Como es natural, el psicoanálisis no encuentra sino eso, él, que sólo puede hablar del sujeto moderno al modo de las terminologías psiquiátricas. Por la apariencia de generalidad que los nombres ya establecidos de neurótico, histérico, perverso, inducen, adivínase que se apunta a muy otra cosa que a una nosología; no se hace referencia al conjunto de rasgos comunes que reuniría a los miembros de la clase, sino que se señala, en un movimiento de nominación real, el modo neurótico o histérico o perverso de ser, como sujeto, fuera de toda semejanza.

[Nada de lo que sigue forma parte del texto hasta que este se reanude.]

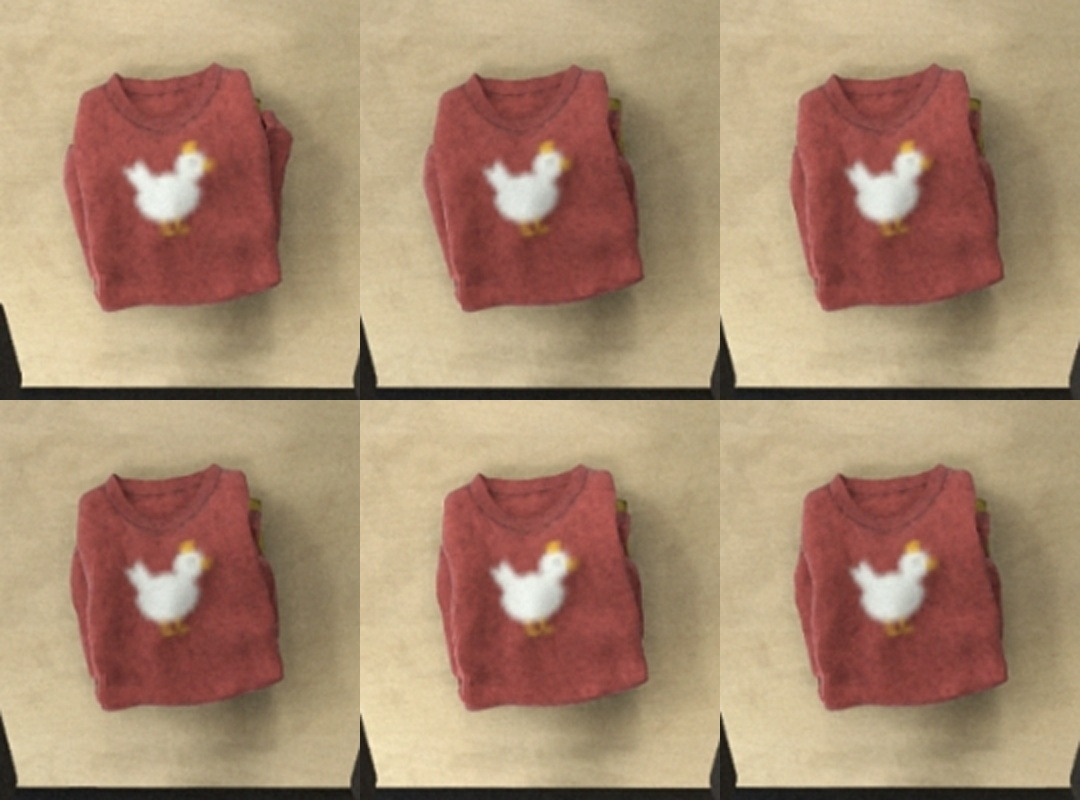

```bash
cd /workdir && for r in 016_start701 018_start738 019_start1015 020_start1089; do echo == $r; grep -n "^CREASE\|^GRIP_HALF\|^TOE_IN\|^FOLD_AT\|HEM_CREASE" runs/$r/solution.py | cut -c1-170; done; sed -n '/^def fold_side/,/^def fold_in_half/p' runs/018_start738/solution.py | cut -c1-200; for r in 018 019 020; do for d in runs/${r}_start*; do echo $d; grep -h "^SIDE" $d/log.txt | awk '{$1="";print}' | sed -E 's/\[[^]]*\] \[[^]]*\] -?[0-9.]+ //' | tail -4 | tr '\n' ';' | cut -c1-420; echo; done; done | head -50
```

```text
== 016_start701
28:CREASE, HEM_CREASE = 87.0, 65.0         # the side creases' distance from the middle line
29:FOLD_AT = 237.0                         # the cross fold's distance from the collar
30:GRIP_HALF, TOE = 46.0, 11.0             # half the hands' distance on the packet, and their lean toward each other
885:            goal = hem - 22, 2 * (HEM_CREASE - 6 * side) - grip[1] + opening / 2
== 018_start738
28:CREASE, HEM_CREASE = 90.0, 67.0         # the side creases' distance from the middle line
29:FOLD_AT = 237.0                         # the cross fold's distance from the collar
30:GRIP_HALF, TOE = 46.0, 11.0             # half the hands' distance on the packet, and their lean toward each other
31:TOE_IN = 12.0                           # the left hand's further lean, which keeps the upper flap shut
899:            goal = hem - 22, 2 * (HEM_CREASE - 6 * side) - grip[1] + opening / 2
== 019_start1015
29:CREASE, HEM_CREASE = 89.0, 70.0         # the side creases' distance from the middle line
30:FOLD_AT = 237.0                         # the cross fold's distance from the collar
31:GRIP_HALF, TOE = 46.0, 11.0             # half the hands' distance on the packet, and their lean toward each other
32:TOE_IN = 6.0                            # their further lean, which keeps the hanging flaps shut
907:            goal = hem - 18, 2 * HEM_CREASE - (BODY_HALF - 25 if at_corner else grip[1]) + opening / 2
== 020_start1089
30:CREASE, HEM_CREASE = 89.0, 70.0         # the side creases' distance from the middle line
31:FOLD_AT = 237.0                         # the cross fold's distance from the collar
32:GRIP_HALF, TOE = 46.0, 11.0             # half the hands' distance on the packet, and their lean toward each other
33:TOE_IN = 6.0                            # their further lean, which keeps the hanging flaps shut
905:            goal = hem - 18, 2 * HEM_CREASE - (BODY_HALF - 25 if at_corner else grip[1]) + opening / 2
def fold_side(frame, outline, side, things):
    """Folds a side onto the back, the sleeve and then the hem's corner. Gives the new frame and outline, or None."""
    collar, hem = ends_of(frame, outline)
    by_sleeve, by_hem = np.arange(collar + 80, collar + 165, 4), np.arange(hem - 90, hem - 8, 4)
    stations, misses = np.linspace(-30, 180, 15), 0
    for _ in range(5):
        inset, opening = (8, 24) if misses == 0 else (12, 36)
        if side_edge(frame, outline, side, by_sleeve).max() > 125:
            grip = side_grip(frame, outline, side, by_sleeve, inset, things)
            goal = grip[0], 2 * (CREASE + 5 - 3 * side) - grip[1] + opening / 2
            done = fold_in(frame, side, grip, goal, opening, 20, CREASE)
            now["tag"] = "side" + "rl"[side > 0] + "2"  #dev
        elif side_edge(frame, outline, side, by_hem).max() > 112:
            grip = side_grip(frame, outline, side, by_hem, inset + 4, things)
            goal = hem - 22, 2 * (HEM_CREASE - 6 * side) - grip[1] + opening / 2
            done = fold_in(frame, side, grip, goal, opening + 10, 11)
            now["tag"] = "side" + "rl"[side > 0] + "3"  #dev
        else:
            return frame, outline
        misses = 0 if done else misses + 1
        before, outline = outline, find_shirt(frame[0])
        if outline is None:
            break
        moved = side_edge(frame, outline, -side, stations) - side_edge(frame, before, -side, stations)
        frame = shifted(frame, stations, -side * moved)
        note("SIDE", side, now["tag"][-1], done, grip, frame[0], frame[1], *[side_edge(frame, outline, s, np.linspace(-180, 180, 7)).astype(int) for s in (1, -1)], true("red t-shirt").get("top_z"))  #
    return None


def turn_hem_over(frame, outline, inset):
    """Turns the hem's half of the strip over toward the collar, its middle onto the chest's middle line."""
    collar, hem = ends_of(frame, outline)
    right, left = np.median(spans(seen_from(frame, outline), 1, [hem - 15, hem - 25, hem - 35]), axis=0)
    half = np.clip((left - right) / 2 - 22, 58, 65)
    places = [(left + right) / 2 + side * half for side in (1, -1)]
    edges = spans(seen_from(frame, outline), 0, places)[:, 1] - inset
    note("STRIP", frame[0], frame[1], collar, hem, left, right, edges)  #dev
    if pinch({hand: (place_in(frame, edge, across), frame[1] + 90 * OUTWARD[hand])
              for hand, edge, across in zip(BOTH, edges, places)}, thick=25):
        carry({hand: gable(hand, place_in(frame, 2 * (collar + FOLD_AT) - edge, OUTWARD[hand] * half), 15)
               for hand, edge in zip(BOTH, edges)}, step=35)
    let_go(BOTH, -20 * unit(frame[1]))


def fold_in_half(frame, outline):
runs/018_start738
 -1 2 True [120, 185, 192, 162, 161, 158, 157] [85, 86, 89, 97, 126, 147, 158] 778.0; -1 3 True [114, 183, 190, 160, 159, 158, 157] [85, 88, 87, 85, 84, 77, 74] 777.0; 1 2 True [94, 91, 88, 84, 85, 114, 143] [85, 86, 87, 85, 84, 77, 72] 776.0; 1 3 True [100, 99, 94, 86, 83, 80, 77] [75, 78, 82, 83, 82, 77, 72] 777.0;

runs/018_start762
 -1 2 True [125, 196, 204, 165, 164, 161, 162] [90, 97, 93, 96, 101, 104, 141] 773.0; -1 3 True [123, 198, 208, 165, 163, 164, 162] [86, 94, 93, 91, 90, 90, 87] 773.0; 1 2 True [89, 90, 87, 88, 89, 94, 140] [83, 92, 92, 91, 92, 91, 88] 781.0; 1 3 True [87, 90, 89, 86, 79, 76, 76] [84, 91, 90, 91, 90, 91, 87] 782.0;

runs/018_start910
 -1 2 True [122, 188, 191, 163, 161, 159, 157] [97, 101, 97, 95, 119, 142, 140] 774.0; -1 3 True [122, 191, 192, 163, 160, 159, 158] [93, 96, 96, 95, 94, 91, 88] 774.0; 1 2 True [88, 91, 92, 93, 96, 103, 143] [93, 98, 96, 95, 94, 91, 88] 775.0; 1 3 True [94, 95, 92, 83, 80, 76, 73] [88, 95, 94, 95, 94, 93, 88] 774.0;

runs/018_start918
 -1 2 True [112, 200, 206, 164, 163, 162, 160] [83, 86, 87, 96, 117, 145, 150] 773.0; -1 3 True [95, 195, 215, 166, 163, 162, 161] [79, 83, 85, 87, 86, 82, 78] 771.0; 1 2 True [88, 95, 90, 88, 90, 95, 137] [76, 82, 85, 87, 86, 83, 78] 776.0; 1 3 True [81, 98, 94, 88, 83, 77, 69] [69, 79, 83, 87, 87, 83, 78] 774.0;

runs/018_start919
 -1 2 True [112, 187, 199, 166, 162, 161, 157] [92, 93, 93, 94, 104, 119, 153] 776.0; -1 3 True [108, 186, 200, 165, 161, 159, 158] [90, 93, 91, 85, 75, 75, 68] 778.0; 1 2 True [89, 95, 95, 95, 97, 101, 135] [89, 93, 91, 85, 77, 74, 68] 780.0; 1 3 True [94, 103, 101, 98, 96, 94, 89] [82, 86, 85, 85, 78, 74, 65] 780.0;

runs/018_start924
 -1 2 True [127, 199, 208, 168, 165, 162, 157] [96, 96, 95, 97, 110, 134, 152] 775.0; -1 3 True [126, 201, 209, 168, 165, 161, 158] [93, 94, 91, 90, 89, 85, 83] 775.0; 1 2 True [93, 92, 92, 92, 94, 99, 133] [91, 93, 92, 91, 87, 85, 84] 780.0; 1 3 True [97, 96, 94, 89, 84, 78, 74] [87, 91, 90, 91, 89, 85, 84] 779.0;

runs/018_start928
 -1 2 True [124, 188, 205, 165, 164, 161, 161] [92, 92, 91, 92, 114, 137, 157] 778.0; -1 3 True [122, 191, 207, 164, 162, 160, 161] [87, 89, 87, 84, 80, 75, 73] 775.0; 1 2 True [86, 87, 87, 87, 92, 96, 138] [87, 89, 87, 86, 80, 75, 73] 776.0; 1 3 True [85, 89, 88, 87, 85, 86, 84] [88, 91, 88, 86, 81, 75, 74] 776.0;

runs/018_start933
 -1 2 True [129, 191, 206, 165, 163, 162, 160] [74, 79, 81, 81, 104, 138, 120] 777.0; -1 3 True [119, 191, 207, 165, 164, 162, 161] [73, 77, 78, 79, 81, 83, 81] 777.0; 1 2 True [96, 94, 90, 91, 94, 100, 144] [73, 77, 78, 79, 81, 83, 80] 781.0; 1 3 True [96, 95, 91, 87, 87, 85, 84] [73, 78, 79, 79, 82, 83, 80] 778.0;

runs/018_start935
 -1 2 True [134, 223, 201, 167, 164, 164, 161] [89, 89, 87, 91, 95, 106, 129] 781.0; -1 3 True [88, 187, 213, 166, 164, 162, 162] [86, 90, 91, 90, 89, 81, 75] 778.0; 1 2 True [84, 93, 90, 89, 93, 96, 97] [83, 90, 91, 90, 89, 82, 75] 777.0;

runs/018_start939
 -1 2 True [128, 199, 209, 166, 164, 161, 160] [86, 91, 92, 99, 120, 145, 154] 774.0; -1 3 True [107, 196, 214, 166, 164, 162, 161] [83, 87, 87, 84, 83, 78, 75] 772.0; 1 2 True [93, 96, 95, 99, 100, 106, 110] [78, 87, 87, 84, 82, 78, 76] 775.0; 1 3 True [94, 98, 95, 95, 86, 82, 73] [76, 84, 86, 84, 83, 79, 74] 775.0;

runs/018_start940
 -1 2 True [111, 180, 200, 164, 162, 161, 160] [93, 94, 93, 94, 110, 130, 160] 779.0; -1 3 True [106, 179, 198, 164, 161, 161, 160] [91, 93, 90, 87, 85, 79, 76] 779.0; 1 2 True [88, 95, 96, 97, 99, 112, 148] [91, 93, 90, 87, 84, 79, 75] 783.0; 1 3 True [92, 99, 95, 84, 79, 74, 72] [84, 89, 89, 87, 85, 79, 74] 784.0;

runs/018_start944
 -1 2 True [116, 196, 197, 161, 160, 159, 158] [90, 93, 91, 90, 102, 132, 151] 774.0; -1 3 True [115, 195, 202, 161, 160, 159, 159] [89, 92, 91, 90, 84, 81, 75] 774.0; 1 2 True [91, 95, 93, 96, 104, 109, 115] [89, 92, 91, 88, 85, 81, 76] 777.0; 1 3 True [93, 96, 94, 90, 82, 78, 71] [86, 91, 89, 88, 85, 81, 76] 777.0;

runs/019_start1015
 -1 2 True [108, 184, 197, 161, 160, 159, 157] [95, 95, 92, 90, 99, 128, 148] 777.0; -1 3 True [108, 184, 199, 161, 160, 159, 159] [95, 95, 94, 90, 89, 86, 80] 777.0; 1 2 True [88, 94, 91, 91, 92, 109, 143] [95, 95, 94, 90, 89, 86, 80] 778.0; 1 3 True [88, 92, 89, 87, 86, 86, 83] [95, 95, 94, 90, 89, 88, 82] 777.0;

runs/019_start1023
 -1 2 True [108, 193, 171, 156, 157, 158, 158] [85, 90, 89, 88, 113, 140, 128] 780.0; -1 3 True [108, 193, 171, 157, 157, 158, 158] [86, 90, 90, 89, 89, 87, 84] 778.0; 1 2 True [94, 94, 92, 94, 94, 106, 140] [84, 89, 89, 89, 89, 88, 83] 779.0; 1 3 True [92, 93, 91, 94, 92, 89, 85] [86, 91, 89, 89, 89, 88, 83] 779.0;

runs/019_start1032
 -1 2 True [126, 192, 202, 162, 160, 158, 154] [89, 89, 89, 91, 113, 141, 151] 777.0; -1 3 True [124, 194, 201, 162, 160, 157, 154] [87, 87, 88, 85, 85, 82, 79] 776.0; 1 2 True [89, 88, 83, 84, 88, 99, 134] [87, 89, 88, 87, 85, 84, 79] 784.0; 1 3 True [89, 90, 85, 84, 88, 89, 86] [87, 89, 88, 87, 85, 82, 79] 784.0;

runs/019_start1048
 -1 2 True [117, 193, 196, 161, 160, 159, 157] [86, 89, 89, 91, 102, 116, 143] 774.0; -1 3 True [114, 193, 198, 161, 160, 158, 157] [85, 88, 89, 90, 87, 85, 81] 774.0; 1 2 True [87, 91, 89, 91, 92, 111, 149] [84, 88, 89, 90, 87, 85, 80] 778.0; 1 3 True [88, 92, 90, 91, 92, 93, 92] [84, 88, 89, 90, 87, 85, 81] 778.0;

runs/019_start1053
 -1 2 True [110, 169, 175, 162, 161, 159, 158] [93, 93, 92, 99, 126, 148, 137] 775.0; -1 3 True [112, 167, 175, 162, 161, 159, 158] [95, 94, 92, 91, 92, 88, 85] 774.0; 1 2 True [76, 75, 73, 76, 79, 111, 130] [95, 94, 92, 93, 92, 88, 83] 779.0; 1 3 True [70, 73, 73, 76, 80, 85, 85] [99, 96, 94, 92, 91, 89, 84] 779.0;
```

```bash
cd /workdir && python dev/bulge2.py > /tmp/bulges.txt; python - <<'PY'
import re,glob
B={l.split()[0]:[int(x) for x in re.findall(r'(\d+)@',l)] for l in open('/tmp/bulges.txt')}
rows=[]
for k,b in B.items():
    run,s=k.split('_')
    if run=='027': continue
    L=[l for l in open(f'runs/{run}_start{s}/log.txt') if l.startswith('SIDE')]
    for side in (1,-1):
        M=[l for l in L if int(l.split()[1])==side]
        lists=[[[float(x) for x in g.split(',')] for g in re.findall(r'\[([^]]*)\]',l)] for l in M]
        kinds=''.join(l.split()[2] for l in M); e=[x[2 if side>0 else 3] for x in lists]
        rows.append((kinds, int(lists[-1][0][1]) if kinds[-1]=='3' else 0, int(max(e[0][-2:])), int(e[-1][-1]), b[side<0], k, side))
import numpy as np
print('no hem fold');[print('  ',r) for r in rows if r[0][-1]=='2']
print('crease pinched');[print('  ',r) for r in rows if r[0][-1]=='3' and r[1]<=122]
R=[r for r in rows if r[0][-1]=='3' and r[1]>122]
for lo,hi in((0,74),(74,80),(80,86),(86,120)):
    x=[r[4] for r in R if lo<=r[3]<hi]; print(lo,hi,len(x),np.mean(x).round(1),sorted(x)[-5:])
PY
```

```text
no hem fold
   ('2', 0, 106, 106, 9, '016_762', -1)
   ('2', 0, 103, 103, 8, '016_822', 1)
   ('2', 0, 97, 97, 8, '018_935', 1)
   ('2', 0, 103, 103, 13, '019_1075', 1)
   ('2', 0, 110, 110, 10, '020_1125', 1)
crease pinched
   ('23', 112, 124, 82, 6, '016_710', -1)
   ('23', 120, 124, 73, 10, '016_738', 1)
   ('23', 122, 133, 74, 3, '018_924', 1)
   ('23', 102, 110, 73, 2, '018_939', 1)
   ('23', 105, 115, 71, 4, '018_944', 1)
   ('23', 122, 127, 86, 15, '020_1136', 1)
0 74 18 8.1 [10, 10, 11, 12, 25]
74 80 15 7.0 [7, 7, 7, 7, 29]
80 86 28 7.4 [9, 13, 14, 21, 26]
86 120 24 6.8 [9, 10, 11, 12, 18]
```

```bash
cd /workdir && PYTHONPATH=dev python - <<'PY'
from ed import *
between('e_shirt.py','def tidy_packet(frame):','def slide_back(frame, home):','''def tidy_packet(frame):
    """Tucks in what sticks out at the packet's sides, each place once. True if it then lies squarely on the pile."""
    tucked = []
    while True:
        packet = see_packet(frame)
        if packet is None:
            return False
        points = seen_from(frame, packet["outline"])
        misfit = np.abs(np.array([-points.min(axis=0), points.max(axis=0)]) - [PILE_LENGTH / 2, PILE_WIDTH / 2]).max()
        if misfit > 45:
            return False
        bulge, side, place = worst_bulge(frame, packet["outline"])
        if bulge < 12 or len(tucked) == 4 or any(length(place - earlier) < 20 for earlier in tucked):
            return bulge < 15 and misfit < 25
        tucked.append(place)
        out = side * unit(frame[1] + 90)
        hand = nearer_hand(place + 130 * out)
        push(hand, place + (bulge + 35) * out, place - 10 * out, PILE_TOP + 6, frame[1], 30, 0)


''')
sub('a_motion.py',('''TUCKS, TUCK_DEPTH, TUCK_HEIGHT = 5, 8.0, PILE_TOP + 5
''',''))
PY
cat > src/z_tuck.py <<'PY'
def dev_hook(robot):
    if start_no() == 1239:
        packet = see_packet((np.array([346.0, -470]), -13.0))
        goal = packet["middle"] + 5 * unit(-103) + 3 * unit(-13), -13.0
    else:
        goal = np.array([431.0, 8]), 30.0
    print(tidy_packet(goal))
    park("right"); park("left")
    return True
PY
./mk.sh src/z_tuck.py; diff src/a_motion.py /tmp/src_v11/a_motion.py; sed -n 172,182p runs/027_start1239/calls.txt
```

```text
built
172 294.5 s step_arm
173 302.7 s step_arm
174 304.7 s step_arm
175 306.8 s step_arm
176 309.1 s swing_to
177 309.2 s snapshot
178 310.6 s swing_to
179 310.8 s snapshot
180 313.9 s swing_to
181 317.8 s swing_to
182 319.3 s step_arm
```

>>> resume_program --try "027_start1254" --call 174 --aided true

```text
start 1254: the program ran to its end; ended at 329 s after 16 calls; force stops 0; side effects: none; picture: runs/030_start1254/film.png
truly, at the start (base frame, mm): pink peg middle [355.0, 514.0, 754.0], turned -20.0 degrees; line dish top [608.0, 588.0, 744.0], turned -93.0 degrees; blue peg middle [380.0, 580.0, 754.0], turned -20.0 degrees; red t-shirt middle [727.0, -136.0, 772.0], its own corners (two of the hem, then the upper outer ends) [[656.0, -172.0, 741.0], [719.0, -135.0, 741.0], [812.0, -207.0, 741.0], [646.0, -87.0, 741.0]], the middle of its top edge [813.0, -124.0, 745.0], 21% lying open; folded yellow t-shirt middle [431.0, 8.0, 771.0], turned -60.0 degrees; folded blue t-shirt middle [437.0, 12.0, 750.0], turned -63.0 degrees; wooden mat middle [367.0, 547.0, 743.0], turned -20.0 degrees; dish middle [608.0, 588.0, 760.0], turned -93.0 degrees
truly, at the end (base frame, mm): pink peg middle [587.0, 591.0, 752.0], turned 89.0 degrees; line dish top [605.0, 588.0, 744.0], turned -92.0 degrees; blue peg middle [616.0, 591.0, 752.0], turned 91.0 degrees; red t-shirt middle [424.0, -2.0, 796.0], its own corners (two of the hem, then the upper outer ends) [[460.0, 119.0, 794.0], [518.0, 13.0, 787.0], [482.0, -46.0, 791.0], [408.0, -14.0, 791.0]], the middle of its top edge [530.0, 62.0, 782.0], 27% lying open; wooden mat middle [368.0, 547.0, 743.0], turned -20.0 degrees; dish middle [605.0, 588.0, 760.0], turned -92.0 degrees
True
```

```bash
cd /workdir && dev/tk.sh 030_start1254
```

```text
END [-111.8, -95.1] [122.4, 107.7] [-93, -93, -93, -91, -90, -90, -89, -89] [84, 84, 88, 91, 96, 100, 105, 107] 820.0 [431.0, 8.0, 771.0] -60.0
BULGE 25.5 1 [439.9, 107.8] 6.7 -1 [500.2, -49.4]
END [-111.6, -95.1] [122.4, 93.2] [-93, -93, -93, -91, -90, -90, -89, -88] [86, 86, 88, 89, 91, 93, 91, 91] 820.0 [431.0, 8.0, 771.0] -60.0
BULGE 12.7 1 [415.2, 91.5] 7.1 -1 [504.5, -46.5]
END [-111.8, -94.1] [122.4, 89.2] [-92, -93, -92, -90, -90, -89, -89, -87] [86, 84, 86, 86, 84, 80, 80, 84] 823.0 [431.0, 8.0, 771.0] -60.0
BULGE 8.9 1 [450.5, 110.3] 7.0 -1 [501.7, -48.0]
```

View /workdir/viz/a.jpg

Ahora bien, ¿quién creerá a esta tontería conspiradora cuya mano vemos posarse en todas partes, quién la creerá suficientemente fundada por una disposición de carácter común a los miembros de una clase, o por un quantum de inteligencia que supondríamos igualmente débil en todos? Otra cosa está ahí en juego: una posición del sujeto, anterior a esas similitudes que un pueblo vano cree reconocer o medir. En otros términos, una singularidad, si es necesario denominar de este modo lo que no funda semejanza alguna, y no una particularidad, conocida función del parecido, es decir de lo Mismo y de lo Otro. Lo que haría falta concebir entonces, es esta manera tonta de existir como sujeto: un modo por el cual el sujeto en cuanto real, se inscribe en las vías de la tontería al igual que sucede que se inscriba en las vías de la neurosis o de la perversión.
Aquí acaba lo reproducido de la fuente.